Bank of England governor Andrew Bailey warned about the risks of a fragmented clearing market if the EU and UK cannot resolve their post-Brexit impasse.
Since the UK’s official departure from the bloc in December, the UK’s once-dominant clearing industry has been under threat, with significant volumes of business moving to the EU after both countries failed to reach an equivalence deal.
While the UK’s clearing industry is entrenched and highly profitable, an EU bid to pry it away could cause heightened insecurity for investors, Bailey warned, urging both sides to get back round the negotiating table.
The central bank governor told a Bloomberg event on 14 September that his concern with fragmentation “is that clearing houses become less robust and more expensive because they can’t manage risk as effectively”.
“A good question is: How much business moves? A second question: Exactly what business is the EU wanting to have? The right thing to do [for firms] is to wait; the cost of moving, the cost of fragmenting too large.”
“The EU does have to decide what it wants the course to be,” Bailey added.
Clearing houses were regulators’ answer to the financial crash of 2008, with UK clearing houses standing between trades and guaranteeing payments in the event one side defaults.
Some £57tn of notional derivatives exposure is at risk from Brexit, with the Prudential Regulation Authority saying last year that “if you sheared off that bit of financial plumbing, it could cause really quite a dramatic effect.”

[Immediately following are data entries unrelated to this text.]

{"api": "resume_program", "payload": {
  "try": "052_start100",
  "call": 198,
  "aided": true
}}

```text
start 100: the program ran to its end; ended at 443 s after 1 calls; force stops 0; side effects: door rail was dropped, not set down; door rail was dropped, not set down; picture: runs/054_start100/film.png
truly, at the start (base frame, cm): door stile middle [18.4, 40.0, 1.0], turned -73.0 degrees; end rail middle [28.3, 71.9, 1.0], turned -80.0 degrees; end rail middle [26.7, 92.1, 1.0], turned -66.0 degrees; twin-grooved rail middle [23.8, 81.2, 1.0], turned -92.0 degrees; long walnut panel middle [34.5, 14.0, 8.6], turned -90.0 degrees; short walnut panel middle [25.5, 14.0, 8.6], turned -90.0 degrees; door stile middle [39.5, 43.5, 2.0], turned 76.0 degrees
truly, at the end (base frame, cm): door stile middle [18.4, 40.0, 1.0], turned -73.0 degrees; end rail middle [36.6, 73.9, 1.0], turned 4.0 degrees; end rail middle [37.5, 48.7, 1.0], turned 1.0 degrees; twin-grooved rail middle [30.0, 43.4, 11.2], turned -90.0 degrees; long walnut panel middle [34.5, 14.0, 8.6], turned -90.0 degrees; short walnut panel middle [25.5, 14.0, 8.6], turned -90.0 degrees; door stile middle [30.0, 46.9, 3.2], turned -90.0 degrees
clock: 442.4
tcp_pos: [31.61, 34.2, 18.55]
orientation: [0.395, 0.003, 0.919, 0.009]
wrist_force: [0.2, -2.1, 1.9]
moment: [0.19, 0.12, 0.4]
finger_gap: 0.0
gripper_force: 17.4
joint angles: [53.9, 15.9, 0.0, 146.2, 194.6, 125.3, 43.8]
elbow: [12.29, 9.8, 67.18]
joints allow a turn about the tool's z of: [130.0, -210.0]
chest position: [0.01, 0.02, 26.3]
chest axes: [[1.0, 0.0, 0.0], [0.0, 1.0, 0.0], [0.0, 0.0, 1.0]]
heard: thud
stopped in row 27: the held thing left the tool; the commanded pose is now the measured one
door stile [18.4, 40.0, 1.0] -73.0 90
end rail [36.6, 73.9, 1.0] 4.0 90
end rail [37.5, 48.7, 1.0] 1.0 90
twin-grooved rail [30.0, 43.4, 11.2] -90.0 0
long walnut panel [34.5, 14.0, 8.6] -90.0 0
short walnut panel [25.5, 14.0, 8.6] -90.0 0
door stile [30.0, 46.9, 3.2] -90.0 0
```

Bailey’s comments were “offered in a spirit of compromise and appeasement,” Rolet told Financial News. “They certainly make sense from an economic standpoint, including the well understood self-interest of EU-headquartered banks and asset management companies.”
“Brexit was seen by the EU first and foremost as a political decision,” he said. “The EU doesn’t understand why the UK would expect the EU’s answer to be anything other than a political answer, even at a substantial economic cost to themselves, as would be the case in the event of a forced repatriation of euro-clearing to the eurozone by EU Institutions.”
If this ends up the case, he said: “I continue to believe that for a range of technical reasons… the whole over-the-counter clearing complex would then move from London to the US, as indicated by the early migration of about 40% of interest rate swap trading to the US since 1 January.”
Rolet said 75% of over-the-counter derivatives clearing in euros, interest rate swaps in particular, originates from outside the EU.
“This debate is technically complicated and cannot be summarized in a few cursory answers and a few lines, but I have seen nothing to change my views on this topic,” he said.
Rolet said that as boss of the London Stock Exchange during the Brexit vote five years ago, he had many chances to weigh in on the “complex issue” to bodies such as the Treasury Committee of MPs and all-party groups in the House of Lords.
“Nothing material seems to have changed since, and the issue remains unresolved,” he said.